The duty of husbands is to love their wives. The love of Christ to the church is an example, which is sincere, pure, and constant, notwithstanding her failures. Now this may not be easy, but that's exactly what Apostle Paul meant in that passage.
Re: Love And Submission by dein77(m): 1:05pm On Oct 30, 2014
pickabeau1:
Interesting perpsective

I like what u said on love and submission being directly proportional so i will ask you what kind of love are you talking of

Remember love has two dimensions

Pro 27.5 Open rebuke is better than secret love


Pro 10.12b Love covereth all sins


bukatyne,... i will like your comments also


Pro 27.5 Open rebuke is better than secret love.............The open rebuke to a person's fault( sin) is done out of love, which thereafter covers the person's wrongdoing.

It doesn't mean publicly correcting a person with a condescending view.
Re: Love And Submission by bukatyne(f): 1:35pm On Oct 30, 2014
dein77:


Yes. He had the right to demand our love and loyalty, having first displayed such lofty and selfless character Himself.

I believe each spouse should concentrate MORE on their responsibility than on the responsibility of their partner. What I stated in my first comment has really worked for me; I endeavor to love my wife: that's my duty. Now, it may not be the case with all women, but it has worked for me. According to Ephe 5:25-29'

The duty of husbands is to love their wives. The love of Christ to the church is an example, which is sincere, pure, and constant, notwithstanding her failures. Now this may not be easy, but that's exactly what Apostle Paul meant in that passage.

Thanks a lot
Re: Love And Submission by dein77(m): 1:39pm On Oct 30, 2014
bukatyne:


Thanks a lot

You're welcome! Nice meeting you here.
Re: Love And Submission by pickabeau1: 1:52pm On Oct 30, 2014
dein77:

Pro 27.5 Open rebuke is better than secret love.............The open rebuke to a person's fault( sin) is done out of love, which thereafter covers the person's wrongdoing.
It doesn't mean publicly correcting a person with a condescending view.

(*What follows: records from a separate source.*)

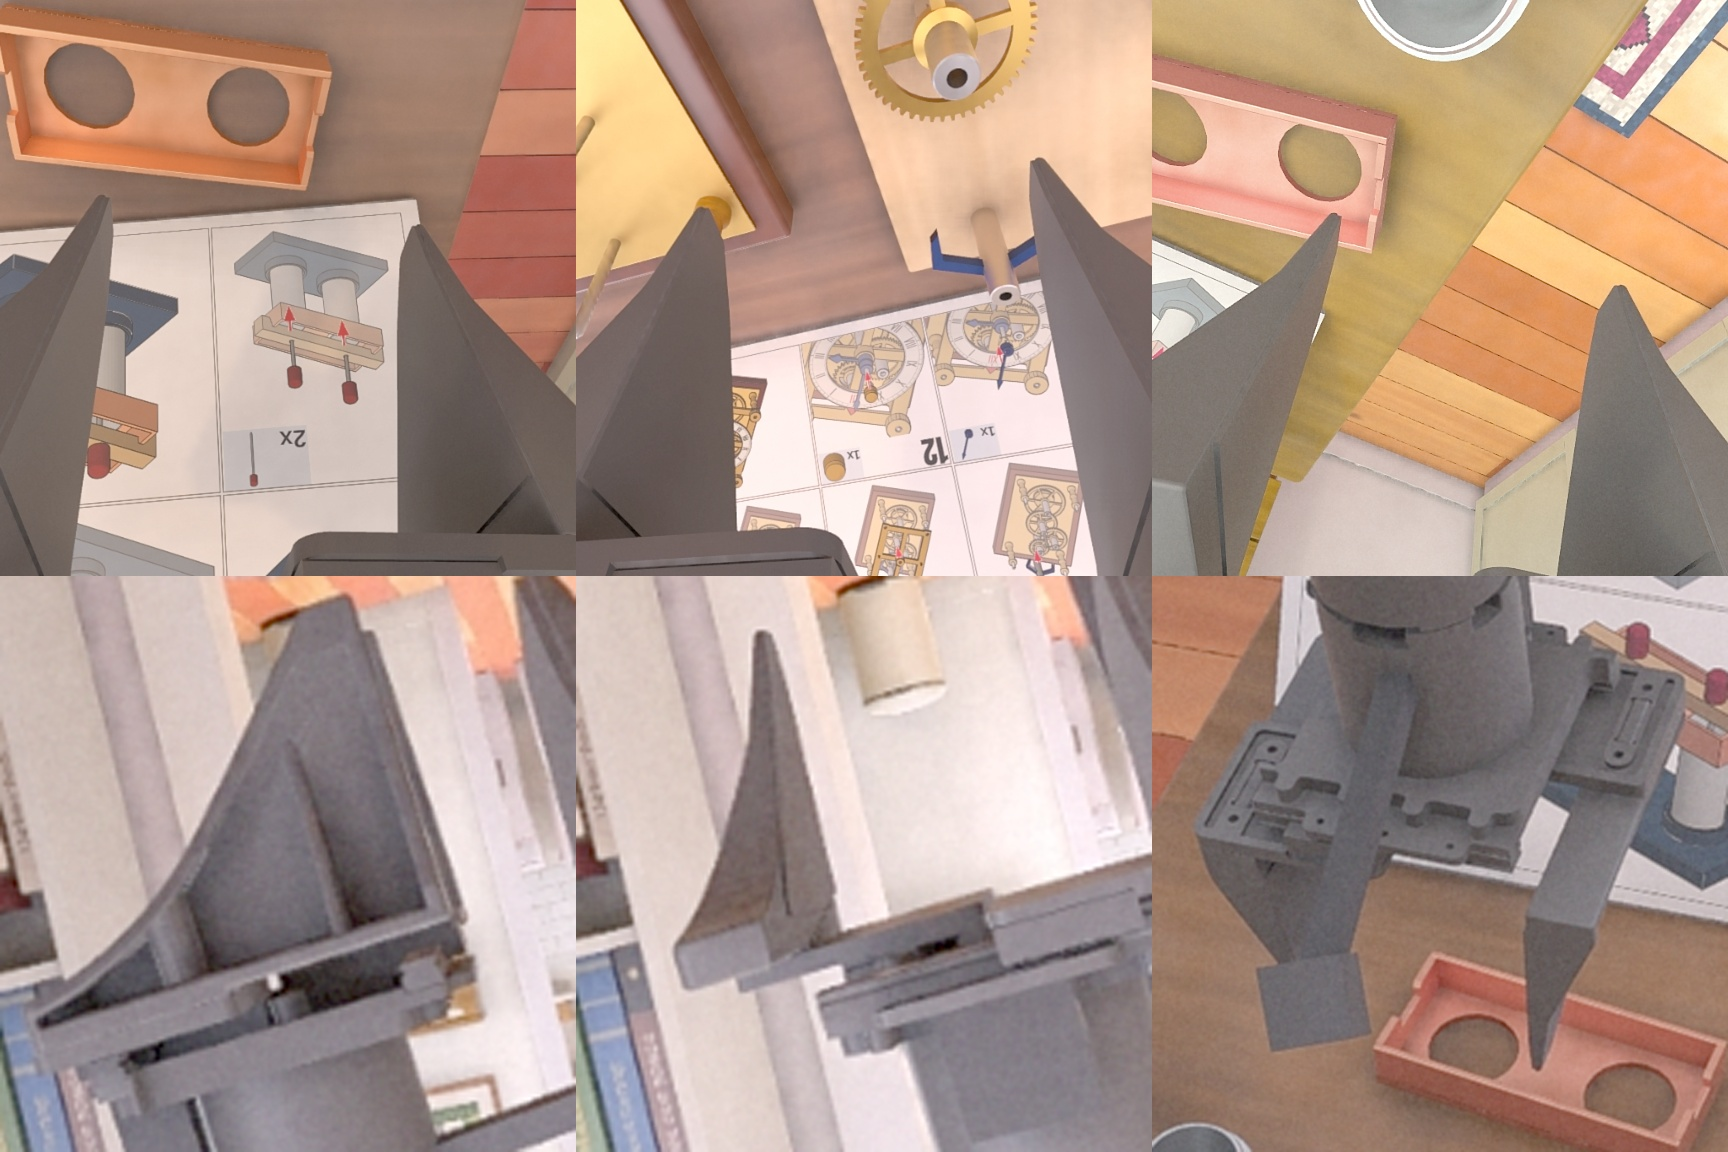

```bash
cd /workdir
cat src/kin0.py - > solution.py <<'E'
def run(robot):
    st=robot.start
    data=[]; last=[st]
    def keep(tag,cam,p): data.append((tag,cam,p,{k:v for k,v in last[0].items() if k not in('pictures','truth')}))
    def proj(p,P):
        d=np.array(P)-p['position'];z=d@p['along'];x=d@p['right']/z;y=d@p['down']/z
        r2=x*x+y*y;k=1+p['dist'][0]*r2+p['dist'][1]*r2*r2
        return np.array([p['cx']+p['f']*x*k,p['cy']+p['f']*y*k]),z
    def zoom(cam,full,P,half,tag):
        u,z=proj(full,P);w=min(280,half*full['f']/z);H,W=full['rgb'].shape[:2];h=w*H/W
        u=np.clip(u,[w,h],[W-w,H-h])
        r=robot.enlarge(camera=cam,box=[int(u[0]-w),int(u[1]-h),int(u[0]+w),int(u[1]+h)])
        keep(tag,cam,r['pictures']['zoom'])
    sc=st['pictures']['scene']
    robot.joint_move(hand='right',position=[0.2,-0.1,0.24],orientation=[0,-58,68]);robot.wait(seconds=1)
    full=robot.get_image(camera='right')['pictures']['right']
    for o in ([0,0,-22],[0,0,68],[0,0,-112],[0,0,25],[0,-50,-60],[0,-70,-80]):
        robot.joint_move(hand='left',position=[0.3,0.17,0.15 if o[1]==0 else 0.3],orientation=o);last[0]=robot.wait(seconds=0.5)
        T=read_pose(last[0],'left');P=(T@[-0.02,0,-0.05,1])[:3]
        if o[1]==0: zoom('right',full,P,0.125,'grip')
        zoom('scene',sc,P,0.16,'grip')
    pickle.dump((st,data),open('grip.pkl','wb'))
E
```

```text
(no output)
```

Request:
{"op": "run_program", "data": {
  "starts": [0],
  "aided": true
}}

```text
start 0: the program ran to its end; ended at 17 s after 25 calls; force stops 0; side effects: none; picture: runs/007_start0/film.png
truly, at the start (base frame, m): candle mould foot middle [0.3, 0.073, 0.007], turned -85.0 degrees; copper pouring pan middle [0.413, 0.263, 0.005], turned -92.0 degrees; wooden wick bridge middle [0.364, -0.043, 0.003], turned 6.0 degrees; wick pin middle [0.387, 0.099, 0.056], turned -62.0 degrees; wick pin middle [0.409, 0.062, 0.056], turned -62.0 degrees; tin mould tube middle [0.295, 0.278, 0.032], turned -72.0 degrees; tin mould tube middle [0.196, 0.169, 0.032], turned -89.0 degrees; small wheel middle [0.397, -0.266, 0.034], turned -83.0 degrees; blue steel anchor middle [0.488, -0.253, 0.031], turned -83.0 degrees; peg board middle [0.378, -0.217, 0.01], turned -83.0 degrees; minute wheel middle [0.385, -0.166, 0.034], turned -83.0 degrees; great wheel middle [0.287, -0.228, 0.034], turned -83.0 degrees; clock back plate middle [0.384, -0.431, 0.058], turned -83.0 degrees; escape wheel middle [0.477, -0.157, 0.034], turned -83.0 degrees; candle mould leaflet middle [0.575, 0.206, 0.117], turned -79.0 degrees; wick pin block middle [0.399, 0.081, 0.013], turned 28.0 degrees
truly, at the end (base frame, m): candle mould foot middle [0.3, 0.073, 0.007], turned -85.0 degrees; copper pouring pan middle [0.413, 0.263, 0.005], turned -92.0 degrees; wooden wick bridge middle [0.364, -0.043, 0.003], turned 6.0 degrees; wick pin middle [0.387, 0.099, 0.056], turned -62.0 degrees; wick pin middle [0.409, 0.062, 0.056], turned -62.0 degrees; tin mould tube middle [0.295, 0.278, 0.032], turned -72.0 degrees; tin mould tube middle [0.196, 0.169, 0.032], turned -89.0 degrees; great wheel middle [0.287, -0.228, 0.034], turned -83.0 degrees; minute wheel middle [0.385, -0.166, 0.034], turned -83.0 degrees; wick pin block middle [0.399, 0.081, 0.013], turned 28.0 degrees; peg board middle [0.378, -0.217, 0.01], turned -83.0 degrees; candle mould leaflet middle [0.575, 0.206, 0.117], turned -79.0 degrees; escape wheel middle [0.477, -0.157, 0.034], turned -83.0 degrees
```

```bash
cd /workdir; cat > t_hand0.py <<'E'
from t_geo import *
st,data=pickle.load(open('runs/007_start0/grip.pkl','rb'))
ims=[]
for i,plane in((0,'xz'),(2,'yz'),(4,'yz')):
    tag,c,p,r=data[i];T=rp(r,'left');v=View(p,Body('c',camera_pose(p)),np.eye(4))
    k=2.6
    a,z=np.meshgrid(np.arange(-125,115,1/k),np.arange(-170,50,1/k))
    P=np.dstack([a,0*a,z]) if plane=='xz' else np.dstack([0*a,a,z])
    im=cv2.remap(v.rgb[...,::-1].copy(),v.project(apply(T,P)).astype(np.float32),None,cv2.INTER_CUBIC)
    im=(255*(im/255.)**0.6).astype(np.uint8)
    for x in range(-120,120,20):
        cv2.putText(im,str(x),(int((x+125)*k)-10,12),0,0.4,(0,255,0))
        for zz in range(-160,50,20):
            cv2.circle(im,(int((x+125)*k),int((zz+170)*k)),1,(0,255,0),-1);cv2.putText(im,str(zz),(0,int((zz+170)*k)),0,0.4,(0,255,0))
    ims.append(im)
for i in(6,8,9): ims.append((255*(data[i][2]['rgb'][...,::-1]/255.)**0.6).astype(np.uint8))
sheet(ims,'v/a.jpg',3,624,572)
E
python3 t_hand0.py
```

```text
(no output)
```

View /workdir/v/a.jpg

So correcting the person is good just not publicly?
Is that love too

The idea of love one gets around these parts is one of an easy, fuzzy, hubby let me do what i want type grin grin

bukatyne:

Love covereth all sins: when you love someone, you will not lie against the person, steal from him or her etc. Remember Jesus summed all the commandments to 'love the Lord with all your heart, all your soul and with all your might & love your neighbor as yourself'
You also have to look at the contextually meaning; I sometimes read all the chapter or topic to grasp what a particular verse is saying.
@ Open rebuke is better than secret love: hmm...


What is the contextual meaning to you
Re: Love And Submission by bukatyne(f): 1:58pm On Oct 30, 2014
pickabeau1:


So correcting the person is good just not publicly?
Is that love too

The idea of love one gets around these parts is one of an easy, fuzzy, hubby let me do what i want type grin grin




What is the contextual meaning to you

That's what I typed in my earlier post.

@bolded: There is a difference between dealing with adults (your wife/husband) and kids. If a husband/wife does not like something the spouse has done, he/she ought to tell the spouse in love and they settle it.

Can you expand the correction you mean?
Re: Love And Submission by bukatyne(f): 1:58pm On Oct 30, 2014
dein77:


You're welcome! Nice meeting you here.